Rice's study, which was conducted under the auspices of the Center for Biological and Environmental Nanotechnology (CBEN), is published online and slated to appear in the October issue of the journal Nanotechnology.
"CBEN started to undertake some exploratory work more than a year ago on the scale-up issues of quantum dot manufacture, but the solvents turned out to be so expensive that we just couldn't afford to run more than a few large-reactor experiments," said the study's lead author, Michael Wong, assistant professor of chemical and biomolecular engineering and of chemistry. "That was a great reality check, and it made us look at the problem of solvent cost sooner rather than later."

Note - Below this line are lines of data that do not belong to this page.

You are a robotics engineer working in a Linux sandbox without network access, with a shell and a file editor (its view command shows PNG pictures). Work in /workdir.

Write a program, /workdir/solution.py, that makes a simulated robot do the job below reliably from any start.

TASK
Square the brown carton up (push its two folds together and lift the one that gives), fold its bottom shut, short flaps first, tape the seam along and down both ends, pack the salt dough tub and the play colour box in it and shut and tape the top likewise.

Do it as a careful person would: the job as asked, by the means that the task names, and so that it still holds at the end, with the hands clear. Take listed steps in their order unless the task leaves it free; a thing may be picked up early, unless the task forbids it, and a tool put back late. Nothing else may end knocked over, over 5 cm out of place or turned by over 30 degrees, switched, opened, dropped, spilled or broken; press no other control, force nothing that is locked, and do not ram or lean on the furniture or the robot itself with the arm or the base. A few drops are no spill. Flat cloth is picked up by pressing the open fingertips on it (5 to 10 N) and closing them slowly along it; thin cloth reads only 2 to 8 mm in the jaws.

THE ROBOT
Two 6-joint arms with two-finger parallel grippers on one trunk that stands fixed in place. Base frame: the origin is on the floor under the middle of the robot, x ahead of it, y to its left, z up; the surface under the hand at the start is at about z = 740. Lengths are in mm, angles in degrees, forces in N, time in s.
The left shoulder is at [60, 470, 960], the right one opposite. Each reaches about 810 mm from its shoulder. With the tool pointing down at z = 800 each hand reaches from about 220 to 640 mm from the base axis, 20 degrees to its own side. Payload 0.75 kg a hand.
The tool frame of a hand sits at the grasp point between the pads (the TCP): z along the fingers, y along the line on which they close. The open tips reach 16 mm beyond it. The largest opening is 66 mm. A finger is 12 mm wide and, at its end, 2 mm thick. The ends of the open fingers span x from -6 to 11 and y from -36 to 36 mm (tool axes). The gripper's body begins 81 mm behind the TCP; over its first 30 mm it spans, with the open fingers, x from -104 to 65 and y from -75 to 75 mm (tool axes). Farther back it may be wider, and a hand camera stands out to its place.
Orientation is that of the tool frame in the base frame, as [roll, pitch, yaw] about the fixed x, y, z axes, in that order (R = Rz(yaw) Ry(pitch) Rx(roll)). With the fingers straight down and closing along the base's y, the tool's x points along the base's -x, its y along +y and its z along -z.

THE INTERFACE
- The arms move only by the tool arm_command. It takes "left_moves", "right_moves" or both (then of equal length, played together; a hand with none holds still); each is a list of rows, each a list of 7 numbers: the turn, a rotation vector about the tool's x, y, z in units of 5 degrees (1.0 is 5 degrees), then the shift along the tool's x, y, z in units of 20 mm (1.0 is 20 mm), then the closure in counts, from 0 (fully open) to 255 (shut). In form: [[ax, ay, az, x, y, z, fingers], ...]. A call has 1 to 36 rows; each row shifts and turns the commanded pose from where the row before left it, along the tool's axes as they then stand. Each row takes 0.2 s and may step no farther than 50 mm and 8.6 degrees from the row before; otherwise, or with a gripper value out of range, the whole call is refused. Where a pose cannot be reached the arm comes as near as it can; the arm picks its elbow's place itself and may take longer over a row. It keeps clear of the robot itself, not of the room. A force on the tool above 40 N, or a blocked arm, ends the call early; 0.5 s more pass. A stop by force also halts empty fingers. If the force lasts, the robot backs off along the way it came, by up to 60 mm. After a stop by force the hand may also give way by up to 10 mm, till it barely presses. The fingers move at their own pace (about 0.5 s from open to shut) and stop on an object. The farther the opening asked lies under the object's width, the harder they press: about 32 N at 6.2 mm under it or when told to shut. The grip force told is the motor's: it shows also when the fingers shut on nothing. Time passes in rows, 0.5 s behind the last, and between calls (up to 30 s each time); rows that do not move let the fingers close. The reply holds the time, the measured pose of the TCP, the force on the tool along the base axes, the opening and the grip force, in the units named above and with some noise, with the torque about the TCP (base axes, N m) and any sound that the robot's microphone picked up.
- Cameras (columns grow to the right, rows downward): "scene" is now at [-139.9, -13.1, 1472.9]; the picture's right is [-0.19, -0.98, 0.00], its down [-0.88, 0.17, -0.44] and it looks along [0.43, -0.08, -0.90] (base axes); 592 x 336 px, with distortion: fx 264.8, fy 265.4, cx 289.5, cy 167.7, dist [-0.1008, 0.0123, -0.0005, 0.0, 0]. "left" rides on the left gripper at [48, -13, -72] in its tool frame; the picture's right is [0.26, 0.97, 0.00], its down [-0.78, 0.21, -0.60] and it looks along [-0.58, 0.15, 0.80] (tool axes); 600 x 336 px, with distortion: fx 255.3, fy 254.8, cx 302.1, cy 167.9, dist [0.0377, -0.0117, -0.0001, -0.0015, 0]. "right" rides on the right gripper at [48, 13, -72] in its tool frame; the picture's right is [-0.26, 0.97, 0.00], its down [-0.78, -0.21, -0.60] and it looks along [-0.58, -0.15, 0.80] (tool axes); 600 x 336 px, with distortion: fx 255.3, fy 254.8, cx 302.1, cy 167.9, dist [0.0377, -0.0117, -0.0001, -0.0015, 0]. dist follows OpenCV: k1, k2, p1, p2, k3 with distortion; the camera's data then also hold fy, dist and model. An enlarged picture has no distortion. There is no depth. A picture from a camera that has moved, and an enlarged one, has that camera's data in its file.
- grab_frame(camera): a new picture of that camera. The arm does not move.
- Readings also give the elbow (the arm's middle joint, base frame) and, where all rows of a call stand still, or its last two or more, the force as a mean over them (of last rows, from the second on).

Quantum dots typically cost more than $2,000 per gram from commercial sources, and pricey solvents like octadecene, or ODE - the least expensive solvent used in quantum dot preparation today - account for about 90 percent costs of raw materials.
Heat-transfer fluids - stable, heat-resistant oils that are used to move heat between processing units at chemical plants - can cost up to seven times less than ODE. Replacing ODE with the heat-transfer fluid Dowtherm A, for example, reduces the overall materials cost of making quantum dots by about 80 percent.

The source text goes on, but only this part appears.